Symptoms can be seen within 30 minutes and up to two weeks after eating contaminated food.

One of the ways people acquire foodborne illnesses is by not thawing food properly.

There are four ways to thaw food properly. These include thawing in the refrigerator, thawing under running water, thawing while cooking, and thawing in the microwave oven.

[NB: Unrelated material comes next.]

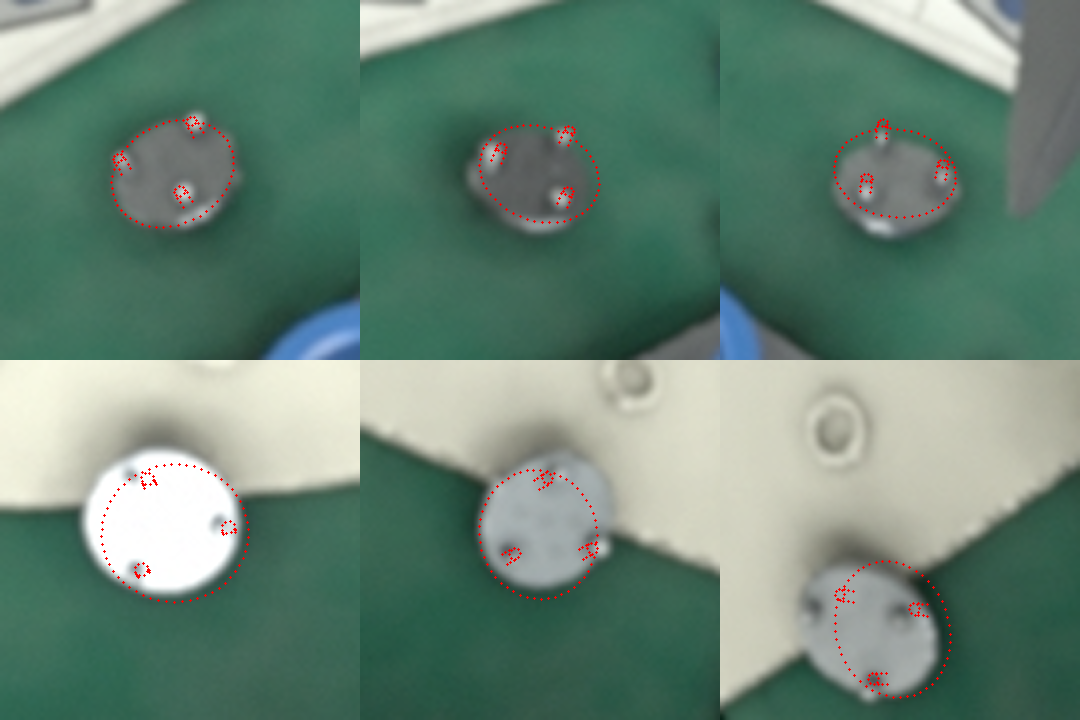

  • To thaw foods in the refrigerator, the temperature should be at or less than 41 degrees Fahrenheit. This should be used when a large piece of meat is going to be used in a few days.  ("A large turkey can take two to four days to thaw in the refrigerator," said Roberts. "So it is important to plan ahead, especially at holiday times.")
  • Running water can also be used to thaw foods. This must take place in a clean sink, letting the water drain. The water should be cold, at or less than 70 degrees.  (A large piece of meat or turkey also can be thawed using the sink method. Place cold water in the sink, ice can be added to make the water very cold. Place the meat in its wrapper in the cold water. Turn the meat and change the water every 30 minutes to thaw more quickly. )
  • "It is possible to thaw food while cooking. However, it is important to use a thermometer and check the internal temperature of the meat. This will ensure it is cooked properly," said Roberts.
  • A microwave oven can also be used to thaw food. This is ideal with smaller pieces of meat. Large meats, such as turkeys and chicken may not thaw completely. ("Once food is thawed in the microwave, it needs to be cooked immediately for food safety," said Roberts.)

Proper thawing is necessary to reduce or slow the microorganism growth. Microorganisms cause food borne illnesses.

"It is important to never thaw food at room temperature," said Roberts.